Friday, May 8, 2009

Holy Fandom, Guys!

I guess I took April off.

Apparently while I was gone, I acquired two new followers. Awesome! Hello, new followers!

I want to write a little bit about fandom.

I was geeking out about Harry Potter with my friend Taylor yesterday. She's writing a fanfiction and I was helping her pick out names for some original characters, and it made me start thinking about my own dabblings in that fandom and others, and why we get so attached to these worlds that don't exist and why that's important, because I feel like it is, even though I still haven't figured out why, exactly.

I was deeply entrenched in the Harry Potter fandom from the release of Book 5 to the release of Book 6 so... *checking Wikipedia* from June 2003 to July 2005. Though, in memory, it seems like it was longer.

I joined livejournal communites and roleplay forums, and was briefly a mod in one. I drew pictures. I read and reviewed fanfiction. I dressed up for book and movie releases alike and Wizard Rock concerts. I even started a very inconsistently drawn webcomic. A real life friend of mine who was similarly obsessed spent an entire day with me trying to figure out an anagram for a contest whose prize was a picture of a trophy.


A page from my inconsistently drawn webcomic.
(Click to enlarge.)

Mostly, however, what I did was write a lot of very, very bad fanfiction. My magnum opus was a 93,944 word long Draco/Hermione story called "A Perfect Day to Elope" that makes me throw up in my mouth a little every time I look at it, now.

I remember starting the first chapter sitting in athletic study hall my freshman year (I wasn't athletic in the least but I did have walking pneumonia which apparently was incompatible with gym). It was supposed to be a four chapter farce around England featuring those crazy Harry Potter kids. Then it sort of... exploded. Somehow, I was still writing it two years and thirty-five chapters later and by that point, in Chapter 35, I could barely even remember what had happened seven chapters earlier let alone at the beginning of the story. There was a lot of inconsistency, a lot of slapstick comedy, and so many flashbacks that it sometimes seemed more like a collection of disconnected short stories than a cohesive thing.

In Chapter One, a twenty-three-year-old Hermione receives a necklace as a birthday present from Ron, and in Chapter Twenty-Four we are told she hasn't seen or heard from him in five years. There is a whole scene revolving around a joke about Hermione's make-up. This scene took TWO CHAPTERS of set up to wedge in. There was an entire chapter devoted to Ginny dancing around in the kitchen singing Britney Spears. Seriously.
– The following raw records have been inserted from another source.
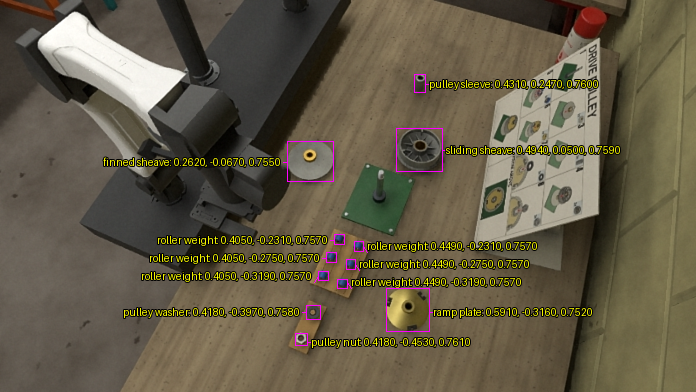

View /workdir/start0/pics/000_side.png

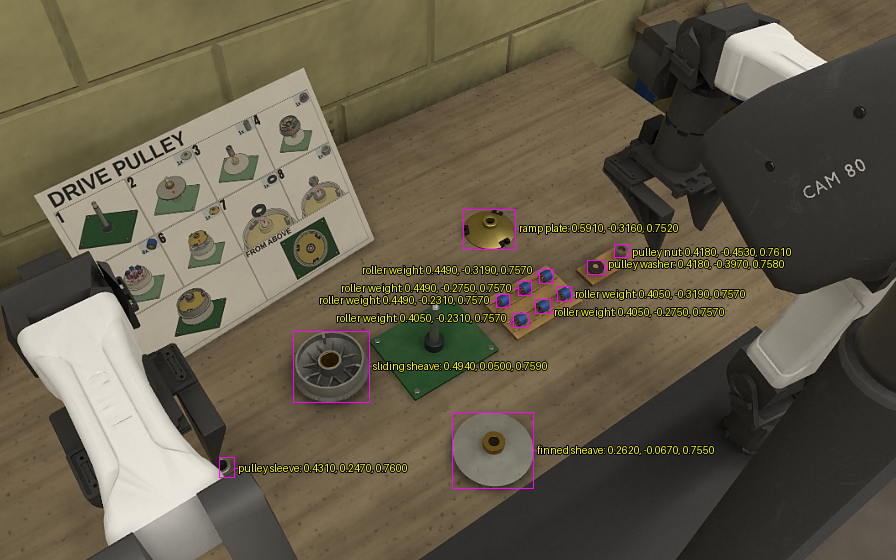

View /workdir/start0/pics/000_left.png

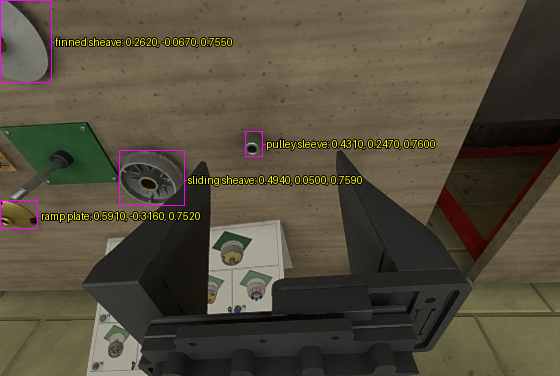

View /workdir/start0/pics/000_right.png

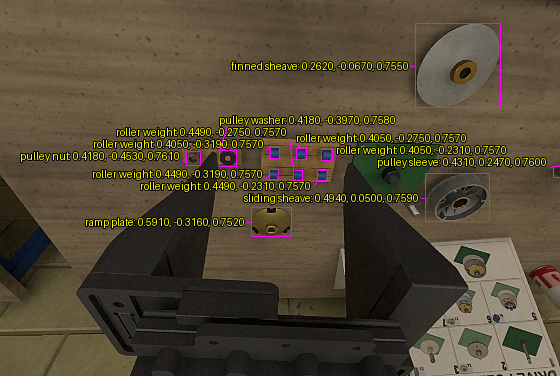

When I look back at the me who spent her freshman, sophomore and (part of her) junior years of high school writing a hugely overlong story and didn't even bother to have it make sense most of the time, I wonder where her friends came from. Who hung out with that person? Why did anyone like her? There is no denying, however, that the freedom of a chapter-by-chapter story, burdened as it was with a bloated kraken of a plot, and written over several very different years, allowed me a lot of freedom to experiment with what worked in my writing. I now know, for instance, that physical comedy is probably a form of humor best left for television and that there is such a thing as too many metaphors.

Half-Blood Prince killed my interest in fanfiction. When I saw JK Rowling portraying Malfoy as a complex character in his own right but a character deeply different from the Malfoy of my story (who was a card carrying Draco in Leather Pants if ever one existed), I had no interest in having anything to do with my Draco anymore. He hadn't ever existed and I felt, for some reason, that it was rude to treat Jo Rowling's characters the way I had been.

Me + Friends on Deathly Hallows release night.
That is me sitting in the front in the purple shirt wearing what I was pathetically calling a Ginny costume.

But since then I have had other encounters with fandom and I have to admit I sort of love it, as an entity. Last summer I was briefly but passionately sucked into the Twilight fandom, largely fueled by my fury that Jacob would not be bursting into Edward and Bella's wedding and sweeping her away on a motorcycle, as I had hoped. (In fact, I arrived in that fandom pretty much just in time for the Sparkledammerung drama, which was fun.) and recently I've come to wish that the True Blood/Sookie Stackhouse fandom was less terrifying as I would certainly like to throw my hat into that arena (but they are still fueled by hormones and nightmares so I still can't. Woe.).

What is it that makes us get sucked into these things? As Fandom Wank will prove, while fandoms may start off as places where people come together to talk about a shared love of a book/movie/band/person/vampire, what they grow into over time can have nothing to do with that original shared interested. The ingroup lingo that grows up in one fandom and then moves over to another as if by mitosis, the fighting, the squealing, oh God, the drama. Why does anyone do it? Why are we not content to like what we like in lonely peace?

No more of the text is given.